Anonymous wrote:
Anonymous wrote:
Anonymous wrote:
Anonymous wrote:
Anonymous wrote:
Anonymous wrote:Aside from IB, Consultants have some of the highest starting salaries out of undergrad. That’s what most young kids are chasing. Most go into Consulting knowing that over 3-4 years they will kill themselves, travel over 50%, some will travel every Sun to Thurs, but they learn a ton, gain outstanding training, and then pull the chute on an exit strategy to go into the field or industry they want.
The travel perks are amazing for single 20 somethings. You build up hotel points, air miles, rental car points. Everyone took a lot of fabulous trips. And sometimes instead of going home on Thursday groups would go to Mexico for the weekend then back to the client site on Monday. If you like to travel it's a huge perk.
On the corporate card? How does that help you when you leave?

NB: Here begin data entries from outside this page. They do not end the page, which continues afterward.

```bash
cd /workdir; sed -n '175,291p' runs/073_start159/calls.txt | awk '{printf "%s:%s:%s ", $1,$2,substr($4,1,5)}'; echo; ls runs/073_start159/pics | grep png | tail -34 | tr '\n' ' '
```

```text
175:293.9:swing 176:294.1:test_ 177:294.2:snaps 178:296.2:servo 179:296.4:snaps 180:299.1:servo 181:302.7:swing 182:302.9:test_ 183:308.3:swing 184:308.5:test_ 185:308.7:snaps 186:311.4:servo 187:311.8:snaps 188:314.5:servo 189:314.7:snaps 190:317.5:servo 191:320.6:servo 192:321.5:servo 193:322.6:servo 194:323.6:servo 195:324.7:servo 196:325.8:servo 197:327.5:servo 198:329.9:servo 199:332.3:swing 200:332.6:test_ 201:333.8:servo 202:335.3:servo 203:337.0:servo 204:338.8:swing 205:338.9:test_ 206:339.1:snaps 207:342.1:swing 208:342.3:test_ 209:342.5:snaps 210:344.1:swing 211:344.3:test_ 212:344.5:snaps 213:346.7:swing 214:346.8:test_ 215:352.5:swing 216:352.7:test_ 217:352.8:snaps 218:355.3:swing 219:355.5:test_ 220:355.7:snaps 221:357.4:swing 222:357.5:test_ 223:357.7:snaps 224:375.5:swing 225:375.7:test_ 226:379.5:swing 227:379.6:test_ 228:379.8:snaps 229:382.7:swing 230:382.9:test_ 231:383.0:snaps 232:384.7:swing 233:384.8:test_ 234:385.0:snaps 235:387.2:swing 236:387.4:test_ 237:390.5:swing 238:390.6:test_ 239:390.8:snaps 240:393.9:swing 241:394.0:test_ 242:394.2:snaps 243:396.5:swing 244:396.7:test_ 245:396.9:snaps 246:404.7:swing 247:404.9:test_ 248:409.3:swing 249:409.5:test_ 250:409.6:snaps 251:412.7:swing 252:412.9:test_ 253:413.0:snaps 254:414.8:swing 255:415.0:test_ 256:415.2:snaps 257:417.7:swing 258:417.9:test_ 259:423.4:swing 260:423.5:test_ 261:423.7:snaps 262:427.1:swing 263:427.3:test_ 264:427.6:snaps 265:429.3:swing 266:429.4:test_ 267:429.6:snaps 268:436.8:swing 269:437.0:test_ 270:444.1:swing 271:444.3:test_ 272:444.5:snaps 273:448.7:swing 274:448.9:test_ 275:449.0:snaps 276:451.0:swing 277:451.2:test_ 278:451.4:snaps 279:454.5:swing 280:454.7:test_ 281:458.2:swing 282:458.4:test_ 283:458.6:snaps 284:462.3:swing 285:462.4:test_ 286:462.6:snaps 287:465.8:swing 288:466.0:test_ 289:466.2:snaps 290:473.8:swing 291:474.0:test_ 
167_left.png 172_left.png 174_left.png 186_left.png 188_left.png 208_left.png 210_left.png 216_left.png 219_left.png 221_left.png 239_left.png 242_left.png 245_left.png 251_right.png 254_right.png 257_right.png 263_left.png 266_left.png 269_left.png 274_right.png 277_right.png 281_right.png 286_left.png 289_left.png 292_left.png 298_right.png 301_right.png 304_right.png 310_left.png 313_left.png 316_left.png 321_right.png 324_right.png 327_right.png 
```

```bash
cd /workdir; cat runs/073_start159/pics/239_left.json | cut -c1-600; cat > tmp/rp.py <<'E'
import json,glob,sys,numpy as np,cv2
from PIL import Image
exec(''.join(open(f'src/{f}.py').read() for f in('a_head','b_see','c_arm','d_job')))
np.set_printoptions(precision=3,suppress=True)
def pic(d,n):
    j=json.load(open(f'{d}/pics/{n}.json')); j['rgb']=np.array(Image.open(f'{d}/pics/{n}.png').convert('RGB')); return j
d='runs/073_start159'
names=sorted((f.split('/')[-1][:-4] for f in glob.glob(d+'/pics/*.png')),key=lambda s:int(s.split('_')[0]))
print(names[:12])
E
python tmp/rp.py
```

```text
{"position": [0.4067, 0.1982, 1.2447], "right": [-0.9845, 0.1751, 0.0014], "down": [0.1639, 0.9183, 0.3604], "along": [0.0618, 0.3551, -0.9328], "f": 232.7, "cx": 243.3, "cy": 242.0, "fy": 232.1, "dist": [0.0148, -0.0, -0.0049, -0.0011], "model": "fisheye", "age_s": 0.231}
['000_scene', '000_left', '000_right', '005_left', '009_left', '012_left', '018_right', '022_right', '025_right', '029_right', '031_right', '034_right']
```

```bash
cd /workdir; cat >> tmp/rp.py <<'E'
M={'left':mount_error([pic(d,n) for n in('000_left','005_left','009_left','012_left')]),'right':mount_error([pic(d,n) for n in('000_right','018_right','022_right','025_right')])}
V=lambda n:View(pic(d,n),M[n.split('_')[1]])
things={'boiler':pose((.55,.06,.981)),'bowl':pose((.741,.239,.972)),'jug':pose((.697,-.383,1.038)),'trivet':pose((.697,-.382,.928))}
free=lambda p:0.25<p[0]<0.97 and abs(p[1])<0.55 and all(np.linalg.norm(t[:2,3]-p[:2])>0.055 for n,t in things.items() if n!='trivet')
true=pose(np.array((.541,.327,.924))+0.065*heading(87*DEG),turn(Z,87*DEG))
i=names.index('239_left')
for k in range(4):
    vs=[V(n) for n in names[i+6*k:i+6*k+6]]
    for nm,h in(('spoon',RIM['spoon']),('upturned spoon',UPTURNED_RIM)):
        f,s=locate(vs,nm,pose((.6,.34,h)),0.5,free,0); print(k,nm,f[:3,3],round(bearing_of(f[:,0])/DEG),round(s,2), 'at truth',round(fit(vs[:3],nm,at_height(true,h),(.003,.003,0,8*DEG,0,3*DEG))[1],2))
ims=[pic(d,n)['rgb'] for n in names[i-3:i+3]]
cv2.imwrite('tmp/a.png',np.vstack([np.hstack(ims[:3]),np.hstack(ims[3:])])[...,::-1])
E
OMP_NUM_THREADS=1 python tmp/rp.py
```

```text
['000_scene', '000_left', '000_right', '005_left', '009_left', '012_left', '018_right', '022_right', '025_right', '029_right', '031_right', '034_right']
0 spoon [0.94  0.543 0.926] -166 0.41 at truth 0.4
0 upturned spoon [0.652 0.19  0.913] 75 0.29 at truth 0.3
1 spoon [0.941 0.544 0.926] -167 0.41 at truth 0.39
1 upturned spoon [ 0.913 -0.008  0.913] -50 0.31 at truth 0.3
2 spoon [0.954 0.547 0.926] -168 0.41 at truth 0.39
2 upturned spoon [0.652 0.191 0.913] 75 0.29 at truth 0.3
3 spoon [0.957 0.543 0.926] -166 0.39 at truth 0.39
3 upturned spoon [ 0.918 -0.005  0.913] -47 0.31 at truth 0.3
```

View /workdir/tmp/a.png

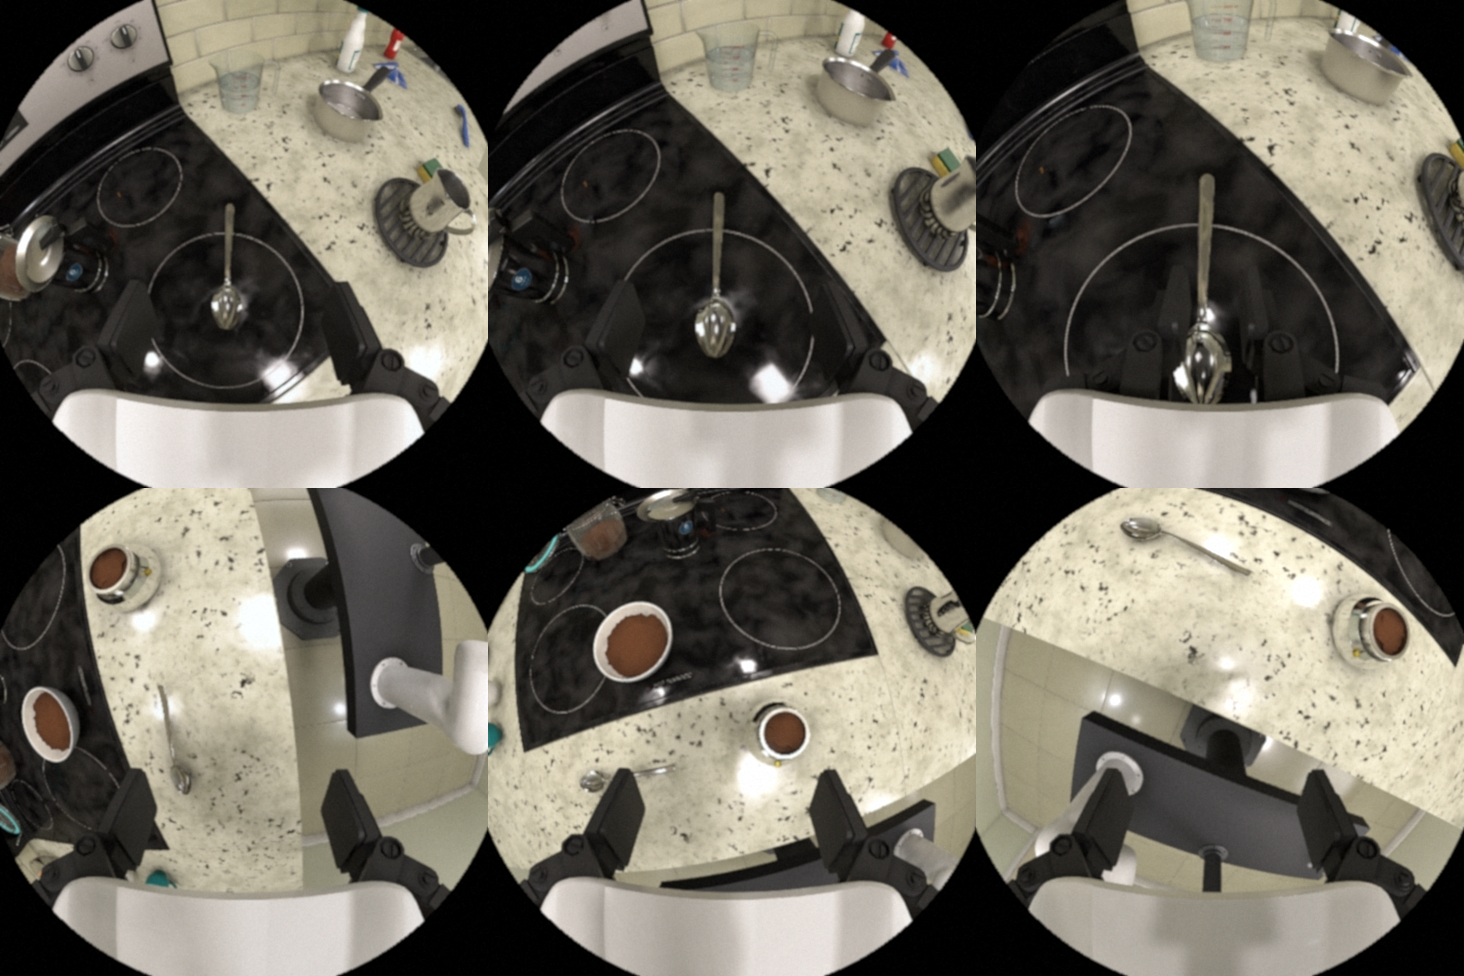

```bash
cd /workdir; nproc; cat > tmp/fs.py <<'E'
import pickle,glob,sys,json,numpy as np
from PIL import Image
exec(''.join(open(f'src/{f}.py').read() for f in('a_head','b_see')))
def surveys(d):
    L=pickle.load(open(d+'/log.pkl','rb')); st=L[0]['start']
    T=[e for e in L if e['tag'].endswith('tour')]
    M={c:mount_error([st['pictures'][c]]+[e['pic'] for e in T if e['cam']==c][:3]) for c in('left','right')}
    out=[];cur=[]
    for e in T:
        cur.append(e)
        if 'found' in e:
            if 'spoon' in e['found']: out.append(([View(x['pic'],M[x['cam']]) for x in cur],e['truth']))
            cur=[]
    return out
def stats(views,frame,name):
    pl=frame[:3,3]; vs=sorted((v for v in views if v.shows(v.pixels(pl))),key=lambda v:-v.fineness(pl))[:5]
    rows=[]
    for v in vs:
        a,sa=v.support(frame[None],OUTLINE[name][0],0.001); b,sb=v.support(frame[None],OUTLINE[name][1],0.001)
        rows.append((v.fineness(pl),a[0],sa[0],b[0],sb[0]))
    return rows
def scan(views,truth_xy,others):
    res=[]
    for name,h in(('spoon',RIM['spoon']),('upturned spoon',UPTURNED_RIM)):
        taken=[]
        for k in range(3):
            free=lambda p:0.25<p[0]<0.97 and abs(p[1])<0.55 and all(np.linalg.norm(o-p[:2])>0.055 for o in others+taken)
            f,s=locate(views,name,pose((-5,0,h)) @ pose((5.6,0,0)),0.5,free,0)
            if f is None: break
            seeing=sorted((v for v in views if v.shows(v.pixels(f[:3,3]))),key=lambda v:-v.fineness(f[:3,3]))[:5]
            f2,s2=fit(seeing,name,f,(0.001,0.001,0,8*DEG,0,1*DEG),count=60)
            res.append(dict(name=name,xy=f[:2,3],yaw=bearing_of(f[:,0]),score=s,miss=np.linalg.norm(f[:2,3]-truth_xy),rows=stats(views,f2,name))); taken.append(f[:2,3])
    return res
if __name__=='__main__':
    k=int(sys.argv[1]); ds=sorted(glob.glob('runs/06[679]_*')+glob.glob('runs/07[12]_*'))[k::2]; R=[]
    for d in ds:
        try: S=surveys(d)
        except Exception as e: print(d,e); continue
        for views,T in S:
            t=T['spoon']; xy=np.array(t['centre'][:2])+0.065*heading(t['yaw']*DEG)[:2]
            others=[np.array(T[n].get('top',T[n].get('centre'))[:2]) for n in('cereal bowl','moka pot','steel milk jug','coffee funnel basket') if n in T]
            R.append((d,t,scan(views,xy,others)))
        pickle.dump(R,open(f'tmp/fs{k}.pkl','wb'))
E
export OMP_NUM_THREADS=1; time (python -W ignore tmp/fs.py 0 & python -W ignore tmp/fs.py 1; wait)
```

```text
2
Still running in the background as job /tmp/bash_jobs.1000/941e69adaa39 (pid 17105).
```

Yes we got to keep our points and miles on the corporate card. Of course you don't keep it when you leave. I'm pointing out why it's attractive to people while they're doing it. It definitely appeals to a certain type of personality. If you're an introverted home body, this isn't the life for you.
I take that back you keep your miles and points even when you leave. They are on your personal profile not the corporate card.
I was client facing for over a decade. I have lifetime platinum status at SPG (Marriott, Westin) and I’m still using my airline miles 12 years after I switched to an “in house” role.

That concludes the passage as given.